Les mobiles de l'assassinat de cet homme politique controversé, affichant sans complexe son homosexualité, demeurent incertains.

La police a découvert au domicile de l'agresseur présumé des cartouches de même calibre que les douilles retrouvées sur les lieux du meurtre ainsi que de la documentation écologiste. L'organisation "Ecologie offensive", qui défend les droits des animaux, a confirmé que l'homme arrêté par la police, Volkert van der Graaf, 32 ans, avait été l'un de ses militants, particulièrement actif dans la lutte contre la bio-industrie et contre les tests sur les animaux.

Le suspect, qui militait également contre l'agriculture industrielle, avait eu maille à partir dans le passé avec un membre du parti Fortuyn, un éleveur de porc du nom de Wien van den Brink, a précisé un porte-parole du parti.

L'incidence de l'assassinat de Pim Fortuyn sur le comportement des électeurs néerlandais devient à présent la grande inconnue du prochain scrutin. "Les émotions sont tellement fortes que cela pourrait conduire à un résultat faussé", estime Paul Scheffer, analyste politique.

Avant l'assassinat de Pim Fortuyn, tous les instituts de sondage prédisait à son parti une entrée en fanfare au Parlement. En mars, lors des élections municipales, Pim Fortuyn avait raflé 35% des voix à Rotterdam et son parti s'était imposé comme la première formation politique de la grande ville portuaire.

L'ascension de Pim Fortuyn, bâtie sur le thème de la lutte contre l'immigration, a été fulgurante. La "Liste Pim Fortuyn" avait été formée il y a trois mois pour les élections.

A la différence de la plupart des formations de l'extrême droite européenne, elle n'a ni tradition militante, ni enracinement géographique et peu ou pas de cadres expérimentés.

Le numéro deux de la liste Joao Varela doit en principe reprendre les rênes du parti. Ce Néerlandais, d'origine cap-verdienne et de race noire, a exprimé son "complet bouleversement" après l'assassinat de Fortuyn. "C'était une sorte de père pour moi, il m'inspirait, il inspirait tout le pays", a-t-il dit.

Pim Fortuyn, toujours tiré à quatre épingles, roulant dans de somptueuses limousines noires, avait un style flamboyant qui contrastait avec l'allure générale des autres hommes politiques néerlandais, dans ce pays de culture calviniste.

Avec ses opinions tranchées sur les immigrés, la drogue et l'islam "rétrograde", Pim Fortuyn ne laissait personne indifférent.

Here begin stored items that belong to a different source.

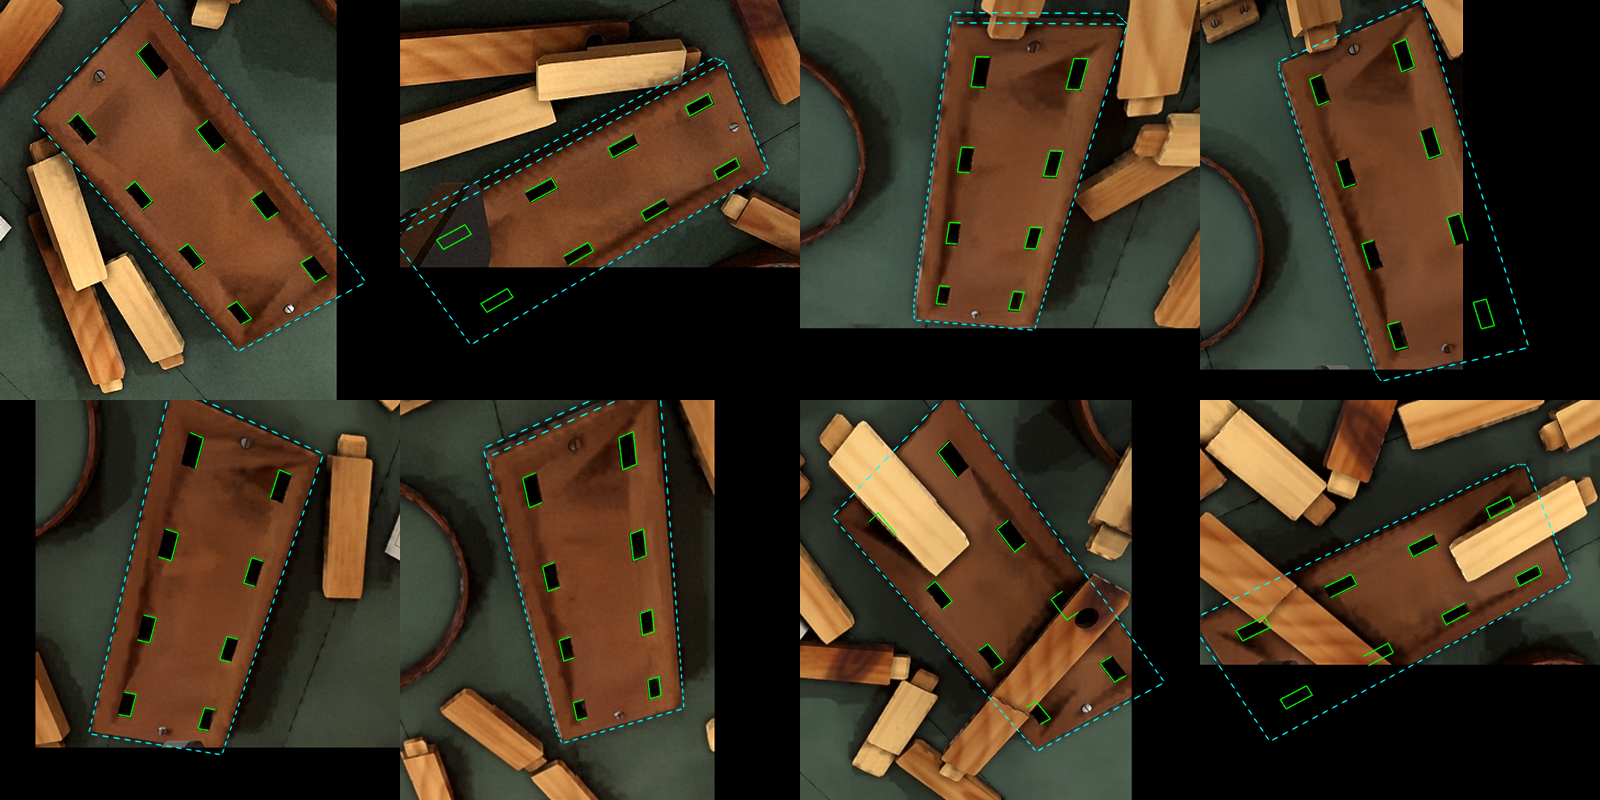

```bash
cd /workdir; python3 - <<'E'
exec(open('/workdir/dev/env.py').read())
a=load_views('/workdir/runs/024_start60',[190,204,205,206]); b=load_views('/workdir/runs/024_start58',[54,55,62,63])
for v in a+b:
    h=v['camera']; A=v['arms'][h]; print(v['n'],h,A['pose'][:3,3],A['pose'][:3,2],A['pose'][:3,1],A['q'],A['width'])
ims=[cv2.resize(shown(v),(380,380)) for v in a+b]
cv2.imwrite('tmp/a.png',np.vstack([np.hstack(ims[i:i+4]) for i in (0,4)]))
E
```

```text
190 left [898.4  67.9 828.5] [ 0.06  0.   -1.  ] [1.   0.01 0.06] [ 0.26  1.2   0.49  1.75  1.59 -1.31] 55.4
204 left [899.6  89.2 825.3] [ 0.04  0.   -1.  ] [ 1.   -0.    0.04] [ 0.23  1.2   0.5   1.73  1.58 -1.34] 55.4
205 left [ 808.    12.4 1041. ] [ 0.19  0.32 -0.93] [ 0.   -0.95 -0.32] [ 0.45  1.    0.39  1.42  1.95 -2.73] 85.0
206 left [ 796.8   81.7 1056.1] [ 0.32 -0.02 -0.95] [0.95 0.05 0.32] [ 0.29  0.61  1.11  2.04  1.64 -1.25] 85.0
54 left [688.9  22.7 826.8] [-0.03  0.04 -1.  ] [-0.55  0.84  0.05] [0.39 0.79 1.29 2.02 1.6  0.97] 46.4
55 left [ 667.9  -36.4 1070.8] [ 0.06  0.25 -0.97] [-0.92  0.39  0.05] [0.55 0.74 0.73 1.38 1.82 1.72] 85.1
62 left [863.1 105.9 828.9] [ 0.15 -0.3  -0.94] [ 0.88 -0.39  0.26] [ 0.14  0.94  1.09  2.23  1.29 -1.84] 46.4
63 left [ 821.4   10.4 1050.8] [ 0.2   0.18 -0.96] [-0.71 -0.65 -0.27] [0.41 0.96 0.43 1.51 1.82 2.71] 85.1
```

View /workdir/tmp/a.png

Il se savait menacé, selon des responsables de son parti. "Pim était anxieux. Il avait peur. Il suscitait des sentiments de haine et il en était conscient", a expliqué le numéro trois de sa liste Jim Janssen van Raaij.

Il faut remonter loin dans les annales de l'histoire hollandaise pour trouver un homme politique assassiné en temps de paix. Le dernier date de 1672 quand les frères Cornelis et Johan de Witt, opposants à la maison d'Orange, avaient été arrêtés puis massacrés par une foule d'émeutier.